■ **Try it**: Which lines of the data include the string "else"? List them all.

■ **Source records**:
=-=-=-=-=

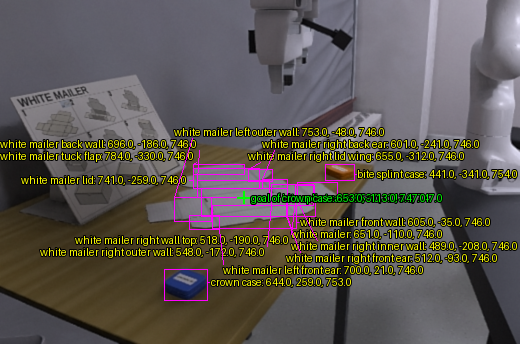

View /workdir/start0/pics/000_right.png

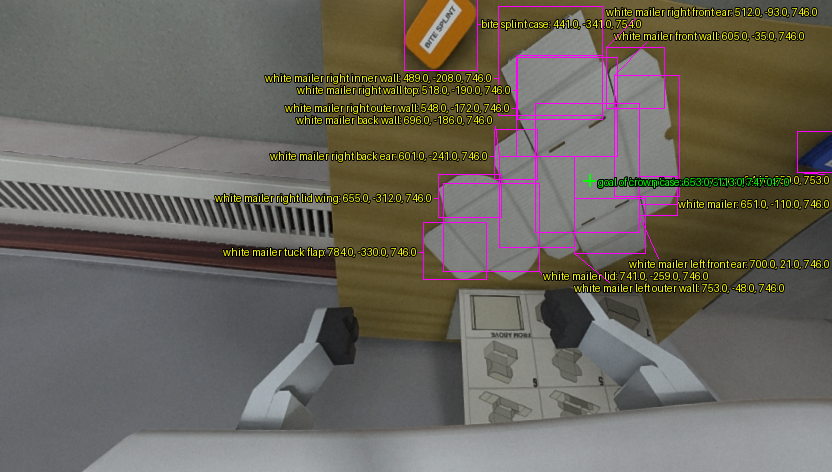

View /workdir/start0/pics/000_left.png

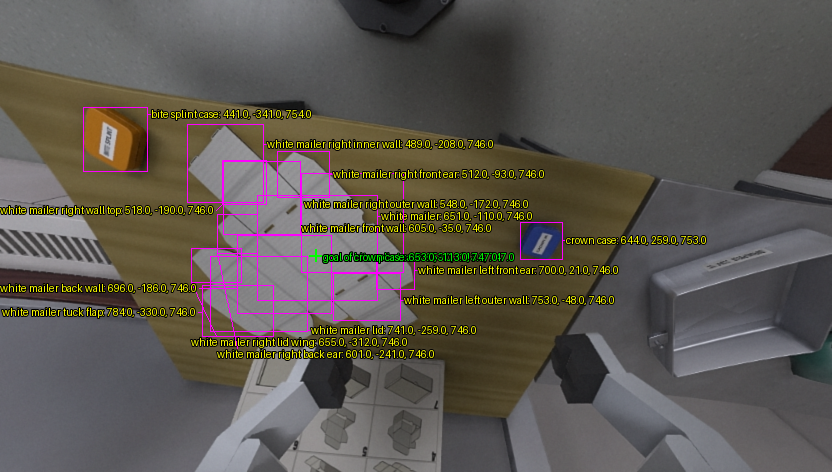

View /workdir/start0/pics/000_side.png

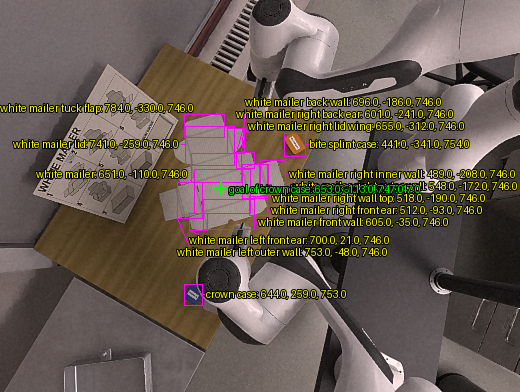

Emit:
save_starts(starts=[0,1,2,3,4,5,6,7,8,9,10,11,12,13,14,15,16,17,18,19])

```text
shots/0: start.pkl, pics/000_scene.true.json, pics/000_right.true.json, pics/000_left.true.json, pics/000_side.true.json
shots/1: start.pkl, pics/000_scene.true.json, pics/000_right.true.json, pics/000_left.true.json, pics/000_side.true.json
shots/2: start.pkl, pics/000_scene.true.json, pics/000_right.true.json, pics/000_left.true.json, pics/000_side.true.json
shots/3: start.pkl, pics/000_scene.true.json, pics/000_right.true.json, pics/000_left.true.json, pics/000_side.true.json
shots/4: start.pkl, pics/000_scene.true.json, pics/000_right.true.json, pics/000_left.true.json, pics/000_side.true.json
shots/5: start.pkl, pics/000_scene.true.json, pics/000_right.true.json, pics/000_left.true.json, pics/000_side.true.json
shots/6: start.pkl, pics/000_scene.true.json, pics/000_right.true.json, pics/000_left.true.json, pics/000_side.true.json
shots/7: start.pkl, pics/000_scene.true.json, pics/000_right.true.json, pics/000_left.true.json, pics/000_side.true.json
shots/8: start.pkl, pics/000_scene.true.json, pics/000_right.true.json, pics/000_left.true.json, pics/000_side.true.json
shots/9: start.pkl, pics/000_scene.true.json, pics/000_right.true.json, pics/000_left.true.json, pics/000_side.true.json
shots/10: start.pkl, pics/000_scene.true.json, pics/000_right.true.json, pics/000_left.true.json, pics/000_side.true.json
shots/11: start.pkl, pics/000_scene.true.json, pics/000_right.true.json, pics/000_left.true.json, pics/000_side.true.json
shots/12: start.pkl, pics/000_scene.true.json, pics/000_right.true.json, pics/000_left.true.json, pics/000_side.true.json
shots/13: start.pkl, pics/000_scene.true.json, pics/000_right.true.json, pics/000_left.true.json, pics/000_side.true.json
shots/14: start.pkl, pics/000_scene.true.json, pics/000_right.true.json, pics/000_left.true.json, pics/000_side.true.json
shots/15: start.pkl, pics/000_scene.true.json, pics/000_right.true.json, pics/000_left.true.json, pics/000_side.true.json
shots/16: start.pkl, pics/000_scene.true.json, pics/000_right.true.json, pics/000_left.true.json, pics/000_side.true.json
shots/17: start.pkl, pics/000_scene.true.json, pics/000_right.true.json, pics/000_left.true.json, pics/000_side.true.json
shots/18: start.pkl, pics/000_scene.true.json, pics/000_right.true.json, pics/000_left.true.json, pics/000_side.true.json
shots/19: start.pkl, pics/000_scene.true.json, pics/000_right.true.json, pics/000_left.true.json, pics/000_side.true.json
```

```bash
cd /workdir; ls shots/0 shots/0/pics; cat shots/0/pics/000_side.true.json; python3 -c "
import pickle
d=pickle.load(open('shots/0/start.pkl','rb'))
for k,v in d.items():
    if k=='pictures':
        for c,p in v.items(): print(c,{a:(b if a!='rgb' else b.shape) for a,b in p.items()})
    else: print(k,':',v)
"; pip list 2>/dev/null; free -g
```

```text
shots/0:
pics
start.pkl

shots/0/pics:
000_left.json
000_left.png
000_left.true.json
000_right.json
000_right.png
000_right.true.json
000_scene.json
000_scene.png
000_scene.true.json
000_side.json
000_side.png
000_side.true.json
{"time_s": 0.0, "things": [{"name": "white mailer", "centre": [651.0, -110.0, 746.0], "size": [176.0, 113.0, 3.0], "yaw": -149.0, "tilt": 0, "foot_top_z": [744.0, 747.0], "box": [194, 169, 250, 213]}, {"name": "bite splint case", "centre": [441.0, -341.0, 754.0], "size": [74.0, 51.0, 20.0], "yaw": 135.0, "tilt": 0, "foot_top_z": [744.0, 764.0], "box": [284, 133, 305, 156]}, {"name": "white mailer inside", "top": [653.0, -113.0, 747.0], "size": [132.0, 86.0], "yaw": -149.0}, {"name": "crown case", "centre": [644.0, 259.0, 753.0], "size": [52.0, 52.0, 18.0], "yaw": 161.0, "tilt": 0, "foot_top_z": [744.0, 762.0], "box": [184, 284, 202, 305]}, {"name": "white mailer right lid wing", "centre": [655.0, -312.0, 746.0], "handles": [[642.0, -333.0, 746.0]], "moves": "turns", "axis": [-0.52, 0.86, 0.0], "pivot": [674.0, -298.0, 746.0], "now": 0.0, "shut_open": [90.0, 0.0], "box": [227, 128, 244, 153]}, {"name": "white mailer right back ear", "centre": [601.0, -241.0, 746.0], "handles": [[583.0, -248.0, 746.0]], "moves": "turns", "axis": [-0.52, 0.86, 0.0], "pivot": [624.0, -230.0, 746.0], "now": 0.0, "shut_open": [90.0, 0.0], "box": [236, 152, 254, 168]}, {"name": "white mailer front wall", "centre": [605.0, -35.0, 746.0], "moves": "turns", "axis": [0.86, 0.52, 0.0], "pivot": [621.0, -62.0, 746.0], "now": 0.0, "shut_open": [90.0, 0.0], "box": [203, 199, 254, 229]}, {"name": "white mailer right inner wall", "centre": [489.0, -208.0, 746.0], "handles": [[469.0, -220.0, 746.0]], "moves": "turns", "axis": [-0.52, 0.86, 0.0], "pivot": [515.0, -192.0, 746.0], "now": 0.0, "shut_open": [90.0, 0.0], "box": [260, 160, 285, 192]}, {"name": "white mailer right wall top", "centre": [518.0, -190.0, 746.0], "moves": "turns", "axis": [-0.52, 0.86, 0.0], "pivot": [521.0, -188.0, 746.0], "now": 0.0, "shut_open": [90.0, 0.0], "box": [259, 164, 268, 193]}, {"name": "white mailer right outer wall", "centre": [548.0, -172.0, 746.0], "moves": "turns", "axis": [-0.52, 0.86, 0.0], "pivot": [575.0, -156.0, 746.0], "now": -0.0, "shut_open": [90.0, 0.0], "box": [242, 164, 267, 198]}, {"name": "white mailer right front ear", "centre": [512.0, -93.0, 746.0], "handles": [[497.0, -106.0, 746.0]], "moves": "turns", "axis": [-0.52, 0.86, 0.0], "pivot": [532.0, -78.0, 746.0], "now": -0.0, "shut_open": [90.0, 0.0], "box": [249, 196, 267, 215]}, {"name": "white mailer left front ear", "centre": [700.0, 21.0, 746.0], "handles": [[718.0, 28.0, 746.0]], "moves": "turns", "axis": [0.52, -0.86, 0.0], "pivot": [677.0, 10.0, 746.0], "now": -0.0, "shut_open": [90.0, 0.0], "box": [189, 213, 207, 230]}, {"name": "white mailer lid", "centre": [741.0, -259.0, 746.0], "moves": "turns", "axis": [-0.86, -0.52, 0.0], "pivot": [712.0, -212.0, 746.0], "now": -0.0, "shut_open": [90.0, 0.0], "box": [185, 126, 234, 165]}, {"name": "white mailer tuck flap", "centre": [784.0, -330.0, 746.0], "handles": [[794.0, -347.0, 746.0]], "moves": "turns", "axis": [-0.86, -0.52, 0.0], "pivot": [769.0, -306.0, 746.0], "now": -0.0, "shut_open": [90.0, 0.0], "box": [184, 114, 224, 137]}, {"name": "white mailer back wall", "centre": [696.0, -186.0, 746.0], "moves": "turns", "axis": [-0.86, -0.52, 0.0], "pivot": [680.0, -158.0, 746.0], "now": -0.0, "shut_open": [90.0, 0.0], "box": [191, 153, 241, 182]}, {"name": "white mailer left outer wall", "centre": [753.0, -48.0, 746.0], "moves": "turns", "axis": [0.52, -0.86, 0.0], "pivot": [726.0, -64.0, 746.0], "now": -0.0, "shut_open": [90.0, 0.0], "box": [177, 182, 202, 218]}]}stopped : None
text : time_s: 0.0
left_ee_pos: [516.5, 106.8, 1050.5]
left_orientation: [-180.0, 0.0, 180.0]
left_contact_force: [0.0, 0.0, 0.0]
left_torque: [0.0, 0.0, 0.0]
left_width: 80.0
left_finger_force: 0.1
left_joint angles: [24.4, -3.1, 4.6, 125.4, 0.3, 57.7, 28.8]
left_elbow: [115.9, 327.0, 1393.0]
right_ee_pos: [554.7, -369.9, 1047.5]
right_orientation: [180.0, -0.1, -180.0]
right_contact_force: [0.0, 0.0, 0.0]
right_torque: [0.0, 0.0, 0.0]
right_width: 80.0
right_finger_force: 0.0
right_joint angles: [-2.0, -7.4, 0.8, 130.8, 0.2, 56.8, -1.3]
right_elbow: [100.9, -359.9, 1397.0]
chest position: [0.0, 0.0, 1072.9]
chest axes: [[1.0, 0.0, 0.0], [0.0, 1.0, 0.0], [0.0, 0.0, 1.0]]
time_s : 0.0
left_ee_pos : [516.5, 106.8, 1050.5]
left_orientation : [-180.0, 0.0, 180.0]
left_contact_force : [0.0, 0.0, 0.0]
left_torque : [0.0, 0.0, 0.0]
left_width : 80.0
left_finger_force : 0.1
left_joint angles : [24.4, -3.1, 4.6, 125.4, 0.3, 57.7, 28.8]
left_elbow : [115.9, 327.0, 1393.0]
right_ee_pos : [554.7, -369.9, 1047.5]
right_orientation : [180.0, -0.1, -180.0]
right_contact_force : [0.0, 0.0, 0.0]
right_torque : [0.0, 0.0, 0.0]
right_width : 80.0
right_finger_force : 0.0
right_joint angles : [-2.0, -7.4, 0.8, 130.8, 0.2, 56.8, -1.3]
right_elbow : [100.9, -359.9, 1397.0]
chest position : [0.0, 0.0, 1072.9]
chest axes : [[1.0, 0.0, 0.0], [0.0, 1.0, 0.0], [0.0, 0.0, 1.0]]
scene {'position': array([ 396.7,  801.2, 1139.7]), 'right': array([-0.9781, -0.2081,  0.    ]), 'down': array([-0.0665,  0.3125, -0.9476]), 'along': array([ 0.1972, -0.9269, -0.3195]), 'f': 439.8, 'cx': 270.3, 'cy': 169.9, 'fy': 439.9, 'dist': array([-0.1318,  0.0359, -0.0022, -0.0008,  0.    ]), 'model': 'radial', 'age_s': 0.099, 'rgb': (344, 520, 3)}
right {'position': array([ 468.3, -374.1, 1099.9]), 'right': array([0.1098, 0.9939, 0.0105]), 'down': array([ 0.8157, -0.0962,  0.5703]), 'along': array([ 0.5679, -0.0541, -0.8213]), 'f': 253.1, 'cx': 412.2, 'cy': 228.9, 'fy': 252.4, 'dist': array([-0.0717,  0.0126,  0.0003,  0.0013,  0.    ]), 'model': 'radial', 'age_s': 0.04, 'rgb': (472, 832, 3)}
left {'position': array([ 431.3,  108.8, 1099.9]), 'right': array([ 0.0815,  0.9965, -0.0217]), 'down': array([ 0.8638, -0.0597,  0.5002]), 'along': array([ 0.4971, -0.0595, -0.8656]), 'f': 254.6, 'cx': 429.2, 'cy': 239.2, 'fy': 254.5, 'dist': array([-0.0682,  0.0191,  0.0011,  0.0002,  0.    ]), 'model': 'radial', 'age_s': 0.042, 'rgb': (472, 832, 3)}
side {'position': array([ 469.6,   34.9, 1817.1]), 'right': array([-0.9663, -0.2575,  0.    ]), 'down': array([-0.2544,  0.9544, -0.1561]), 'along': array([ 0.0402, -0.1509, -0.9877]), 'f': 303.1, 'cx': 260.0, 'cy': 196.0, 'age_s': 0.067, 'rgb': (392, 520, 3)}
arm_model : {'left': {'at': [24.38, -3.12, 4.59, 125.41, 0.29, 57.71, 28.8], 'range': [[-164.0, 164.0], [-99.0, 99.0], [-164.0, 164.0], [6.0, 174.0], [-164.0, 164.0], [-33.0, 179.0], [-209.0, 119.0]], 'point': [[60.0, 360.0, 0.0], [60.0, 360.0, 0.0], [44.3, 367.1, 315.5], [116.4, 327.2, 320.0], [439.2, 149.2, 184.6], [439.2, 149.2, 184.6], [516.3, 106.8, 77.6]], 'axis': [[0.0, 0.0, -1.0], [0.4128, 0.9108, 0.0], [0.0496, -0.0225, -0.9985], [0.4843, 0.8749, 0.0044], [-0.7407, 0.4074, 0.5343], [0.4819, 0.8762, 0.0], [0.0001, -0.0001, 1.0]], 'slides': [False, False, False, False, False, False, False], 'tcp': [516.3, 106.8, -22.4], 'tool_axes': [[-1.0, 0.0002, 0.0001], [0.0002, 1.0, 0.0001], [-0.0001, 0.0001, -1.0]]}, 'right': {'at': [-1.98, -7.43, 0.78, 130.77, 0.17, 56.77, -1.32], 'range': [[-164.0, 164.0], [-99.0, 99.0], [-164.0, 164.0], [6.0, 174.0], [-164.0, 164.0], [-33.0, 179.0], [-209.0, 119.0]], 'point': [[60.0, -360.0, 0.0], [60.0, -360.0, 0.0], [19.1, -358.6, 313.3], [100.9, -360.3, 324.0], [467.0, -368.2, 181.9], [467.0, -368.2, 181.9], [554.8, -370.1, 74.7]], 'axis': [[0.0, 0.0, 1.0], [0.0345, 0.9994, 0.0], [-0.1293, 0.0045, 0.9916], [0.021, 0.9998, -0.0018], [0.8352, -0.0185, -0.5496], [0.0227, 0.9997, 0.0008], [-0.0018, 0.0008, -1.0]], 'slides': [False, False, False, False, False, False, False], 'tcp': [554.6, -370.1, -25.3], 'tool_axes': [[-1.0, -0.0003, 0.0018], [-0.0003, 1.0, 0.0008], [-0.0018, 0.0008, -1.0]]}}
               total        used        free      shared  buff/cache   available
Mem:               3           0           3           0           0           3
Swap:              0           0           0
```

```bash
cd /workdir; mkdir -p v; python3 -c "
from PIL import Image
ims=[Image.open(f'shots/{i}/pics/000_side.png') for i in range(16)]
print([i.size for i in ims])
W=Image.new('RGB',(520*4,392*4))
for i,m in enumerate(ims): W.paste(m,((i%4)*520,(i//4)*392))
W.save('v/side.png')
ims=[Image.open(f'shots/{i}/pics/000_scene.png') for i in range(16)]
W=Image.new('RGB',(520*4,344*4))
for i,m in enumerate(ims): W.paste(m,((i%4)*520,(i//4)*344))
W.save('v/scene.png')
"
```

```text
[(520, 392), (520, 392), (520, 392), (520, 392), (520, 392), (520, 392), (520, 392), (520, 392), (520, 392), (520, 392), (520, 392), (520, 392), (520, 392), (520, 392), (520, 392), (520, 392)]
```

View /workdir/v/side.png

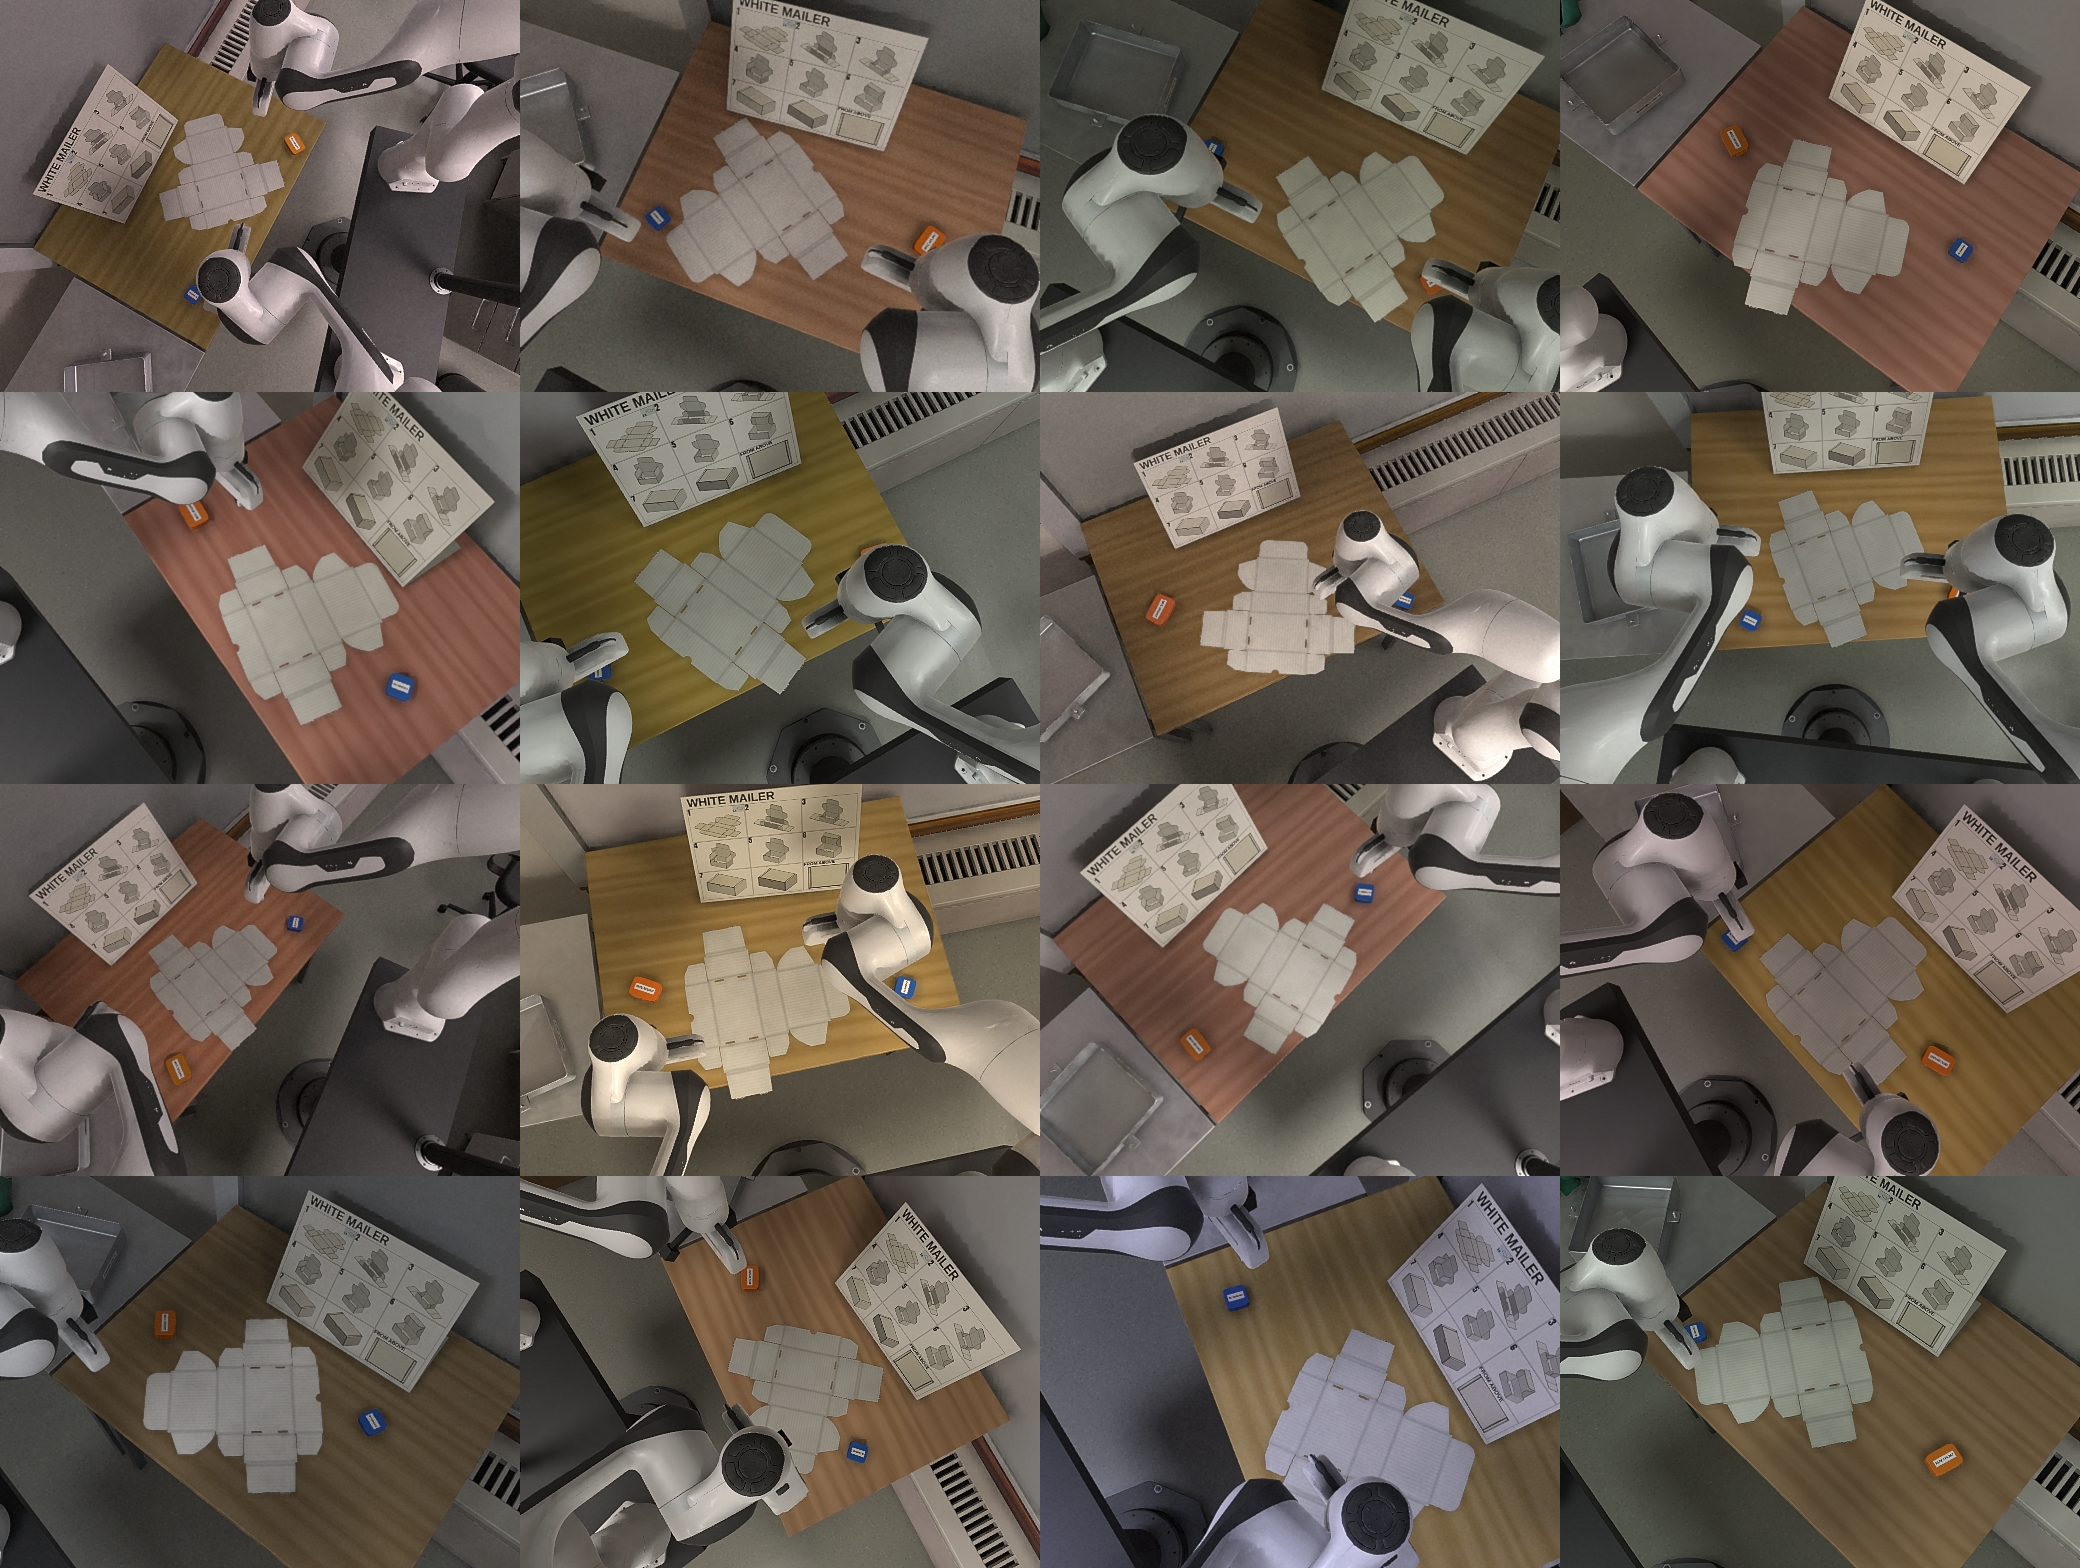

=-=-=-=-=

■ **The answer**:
        for c,p in v.items(): print(c,{a:(b if a!='rgb' else b.shape) for a,b in p.items()})
    else: print(k,':',v)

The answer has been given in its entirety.